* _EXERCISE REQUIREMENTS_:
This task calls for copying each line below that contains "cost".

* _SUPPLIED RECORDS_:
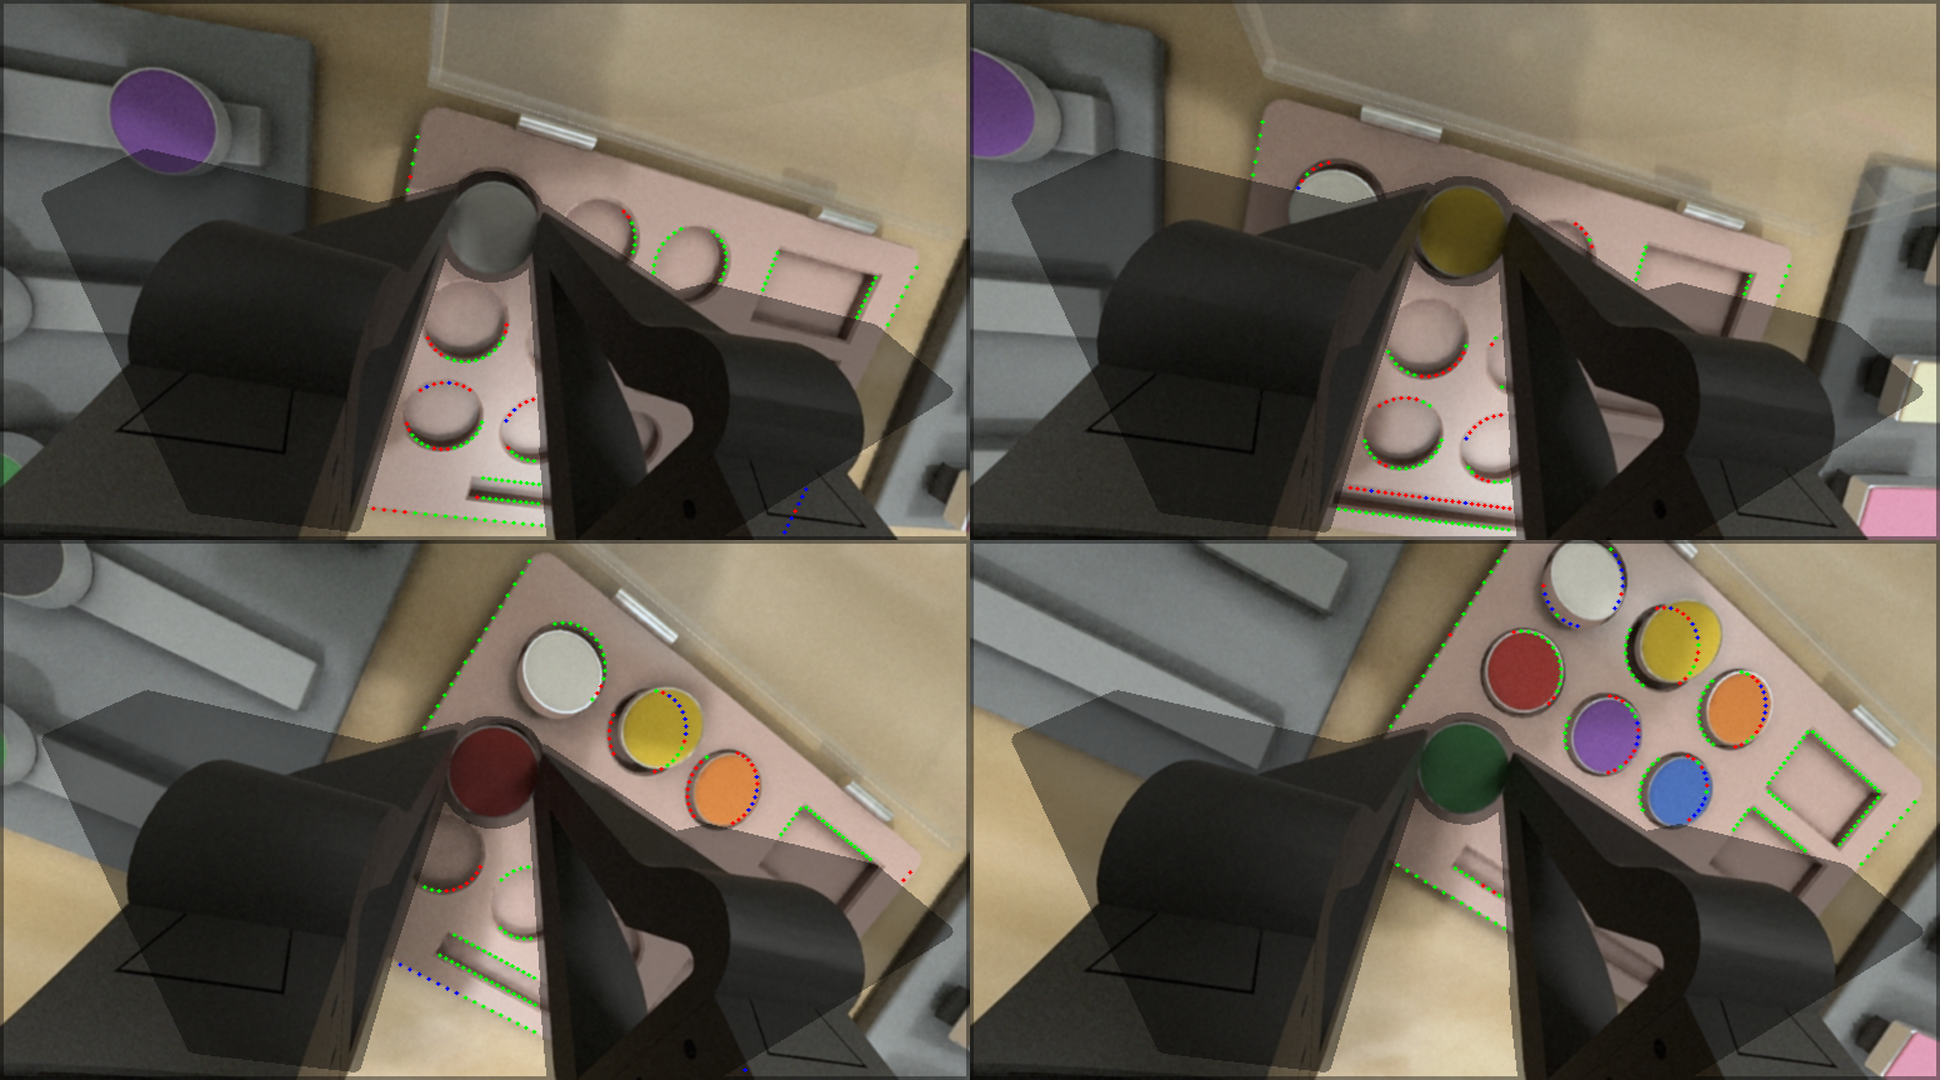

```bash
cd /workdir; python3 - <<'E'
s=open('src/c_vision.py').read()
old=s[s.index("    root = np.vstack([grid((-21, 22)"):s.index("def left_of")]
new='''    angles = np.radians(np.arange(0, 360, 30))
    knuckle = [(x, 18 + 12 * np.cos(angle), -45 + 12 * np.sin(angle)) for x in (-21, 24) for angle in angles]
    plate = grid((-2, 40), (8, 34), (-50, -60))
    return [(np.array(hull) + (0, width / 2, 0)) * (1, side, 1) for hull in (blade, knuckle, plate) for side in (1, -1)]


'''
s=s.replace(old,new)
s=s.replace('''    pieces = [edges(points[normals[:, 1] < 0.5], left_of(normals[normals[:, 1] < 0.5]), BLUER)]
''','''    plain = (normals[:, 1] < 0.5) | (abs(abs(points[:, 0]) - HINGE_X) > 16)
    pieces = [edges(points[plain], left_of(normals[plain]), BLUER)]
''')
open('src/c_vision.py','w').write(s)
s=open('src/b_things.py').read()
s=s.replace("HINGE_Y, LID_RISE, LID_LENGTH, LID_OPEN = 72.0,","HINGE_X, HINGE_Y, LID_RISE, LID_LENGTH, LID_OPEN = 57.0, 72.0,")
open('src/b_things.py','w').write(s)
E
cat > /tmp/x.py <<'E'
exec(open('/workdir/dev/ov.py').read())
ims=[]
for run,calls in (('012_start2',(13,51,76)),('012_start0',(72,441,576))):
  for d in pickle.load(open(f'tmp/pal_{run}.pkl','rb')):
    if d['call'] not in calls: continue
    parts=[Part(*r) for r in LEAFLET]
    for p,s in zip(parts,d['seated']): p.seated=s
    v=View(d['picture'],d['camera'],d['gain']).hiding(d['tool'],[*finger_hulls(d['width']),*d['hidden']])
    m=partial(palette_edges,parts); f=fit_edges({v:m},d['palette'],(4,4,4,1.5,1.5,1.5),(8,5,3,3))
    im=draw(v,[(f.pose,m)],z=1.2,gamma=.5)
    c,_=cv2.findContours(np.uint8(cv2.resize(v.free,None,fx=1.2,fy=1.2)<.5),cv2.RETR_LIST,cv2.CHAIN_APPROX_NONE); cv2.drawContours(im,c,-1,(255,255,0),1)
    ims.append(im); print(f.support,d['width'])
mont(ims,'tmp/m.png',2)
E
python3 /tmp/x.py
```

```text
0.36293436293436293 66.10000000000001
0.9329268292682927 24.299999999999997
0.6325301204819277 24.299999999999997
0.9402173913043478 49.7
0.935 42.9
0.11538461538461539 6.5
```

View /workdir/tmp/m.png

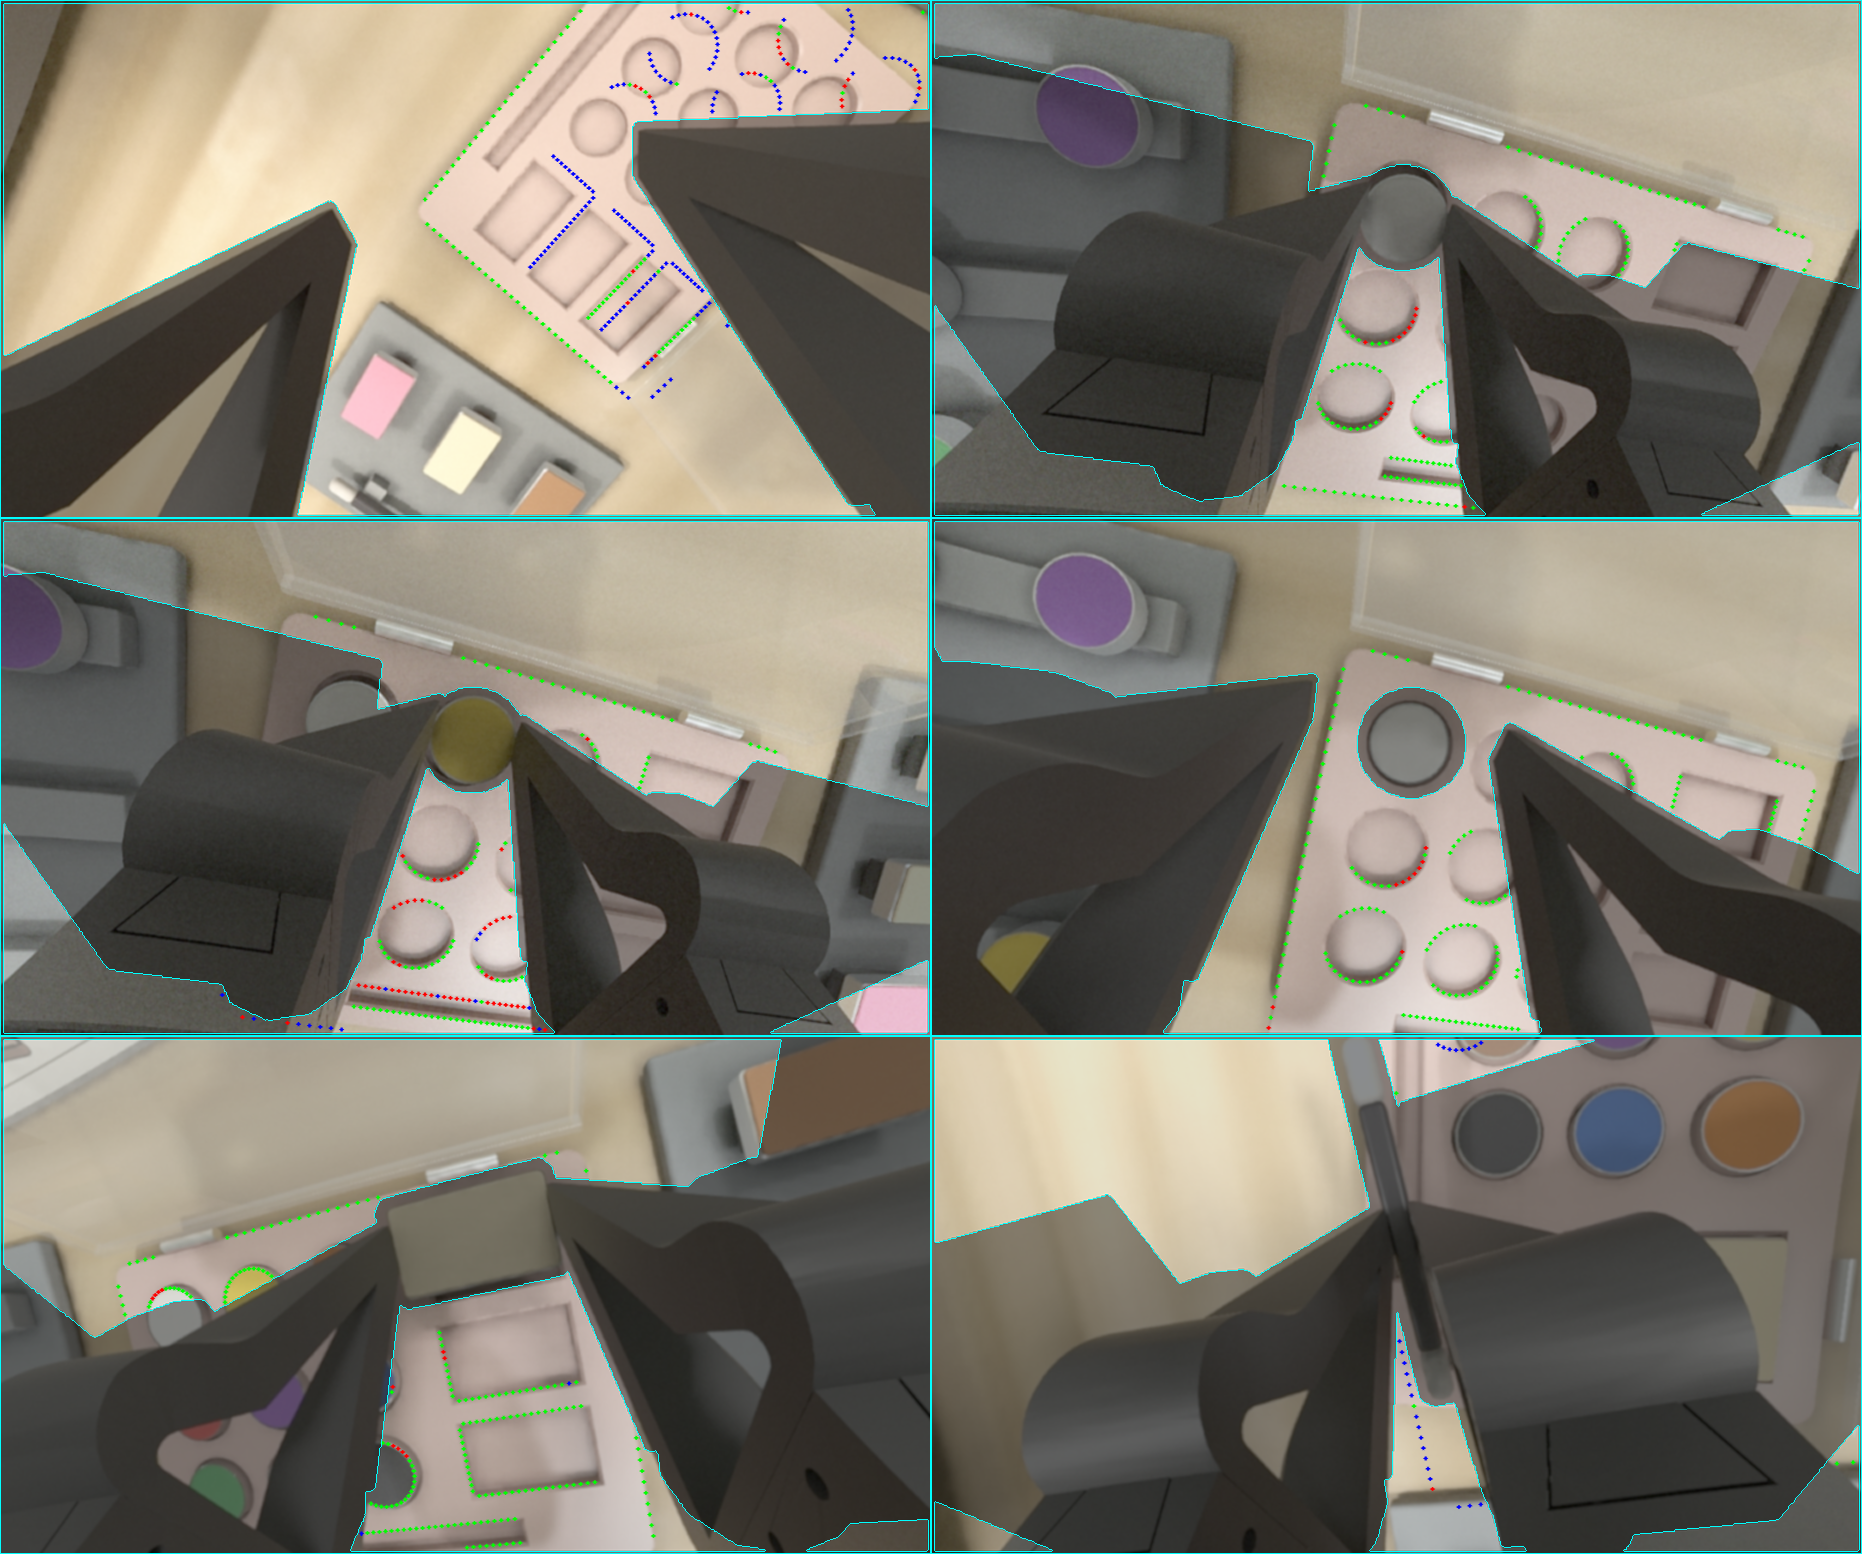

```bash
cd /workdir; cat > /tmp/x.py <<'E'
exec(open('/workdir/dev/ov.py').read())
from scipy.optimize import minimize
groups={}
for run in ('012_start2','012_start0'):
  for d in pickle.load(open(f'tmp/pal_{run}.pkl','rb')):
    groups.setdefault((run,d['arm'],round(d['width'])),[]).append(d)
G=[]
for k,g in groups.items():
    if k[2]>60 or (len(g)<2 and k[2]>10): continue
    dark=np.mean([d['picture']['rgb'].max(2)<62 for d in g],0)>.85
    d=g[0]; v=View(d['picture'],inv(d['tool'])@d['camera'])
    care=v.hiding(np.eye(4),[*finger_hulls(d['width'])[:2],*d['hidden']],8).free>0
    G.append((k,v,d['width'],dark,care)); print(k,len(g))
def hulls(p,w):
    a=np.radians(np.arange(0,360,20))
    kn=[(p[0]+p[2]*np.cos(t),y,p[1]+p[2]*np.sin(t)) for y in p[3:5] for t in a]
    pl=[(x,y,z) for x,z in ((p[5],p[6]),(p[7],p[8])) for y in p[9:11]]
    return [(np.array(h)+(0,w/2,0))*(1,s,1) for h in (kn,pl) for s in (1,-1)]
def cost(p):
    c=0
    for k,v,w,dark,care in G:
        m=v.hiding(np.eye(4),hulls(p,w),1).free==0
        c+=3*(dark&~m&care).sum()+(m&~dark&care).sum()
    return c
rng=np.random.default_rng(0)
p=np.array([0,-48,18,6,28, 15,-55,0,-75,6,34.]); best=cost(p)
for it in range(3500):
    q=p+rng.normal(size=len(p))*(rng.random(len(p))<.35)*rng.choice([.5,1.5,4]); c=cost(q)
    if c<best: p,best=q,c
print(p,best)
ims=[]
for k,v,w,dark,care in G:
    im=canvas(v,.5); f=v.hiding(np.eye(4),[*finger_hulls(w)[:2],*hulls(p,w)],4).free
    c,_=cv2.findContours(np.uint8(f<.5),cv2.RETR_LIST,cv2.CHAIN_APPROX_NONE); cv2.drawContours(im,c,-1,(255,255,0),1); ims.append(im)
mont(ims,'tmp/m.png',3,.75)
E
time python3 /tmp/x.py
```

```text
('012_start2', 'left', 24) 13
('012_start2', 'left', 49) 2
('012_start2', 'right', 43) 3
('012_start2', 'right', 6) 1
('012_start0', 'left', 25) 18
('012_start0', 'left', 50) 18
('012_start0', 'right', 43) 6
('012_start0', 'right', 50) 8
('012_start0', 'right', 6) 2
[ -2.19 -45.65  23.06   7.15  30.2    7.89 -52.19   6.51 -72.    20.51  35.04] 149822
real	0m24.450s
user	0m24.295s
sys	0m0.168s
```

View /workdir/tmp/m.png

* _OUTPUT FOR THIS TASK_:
def cost(p):
p=np.array([0,-48,18,6,28, 15,-55,0,-75,6,34.]); best=cost(p)
    q=p+rng.normal(size=len(p))*(rng.random(len(p))<.35)*rng.choice([.5,1.5,4]); c=cost(q)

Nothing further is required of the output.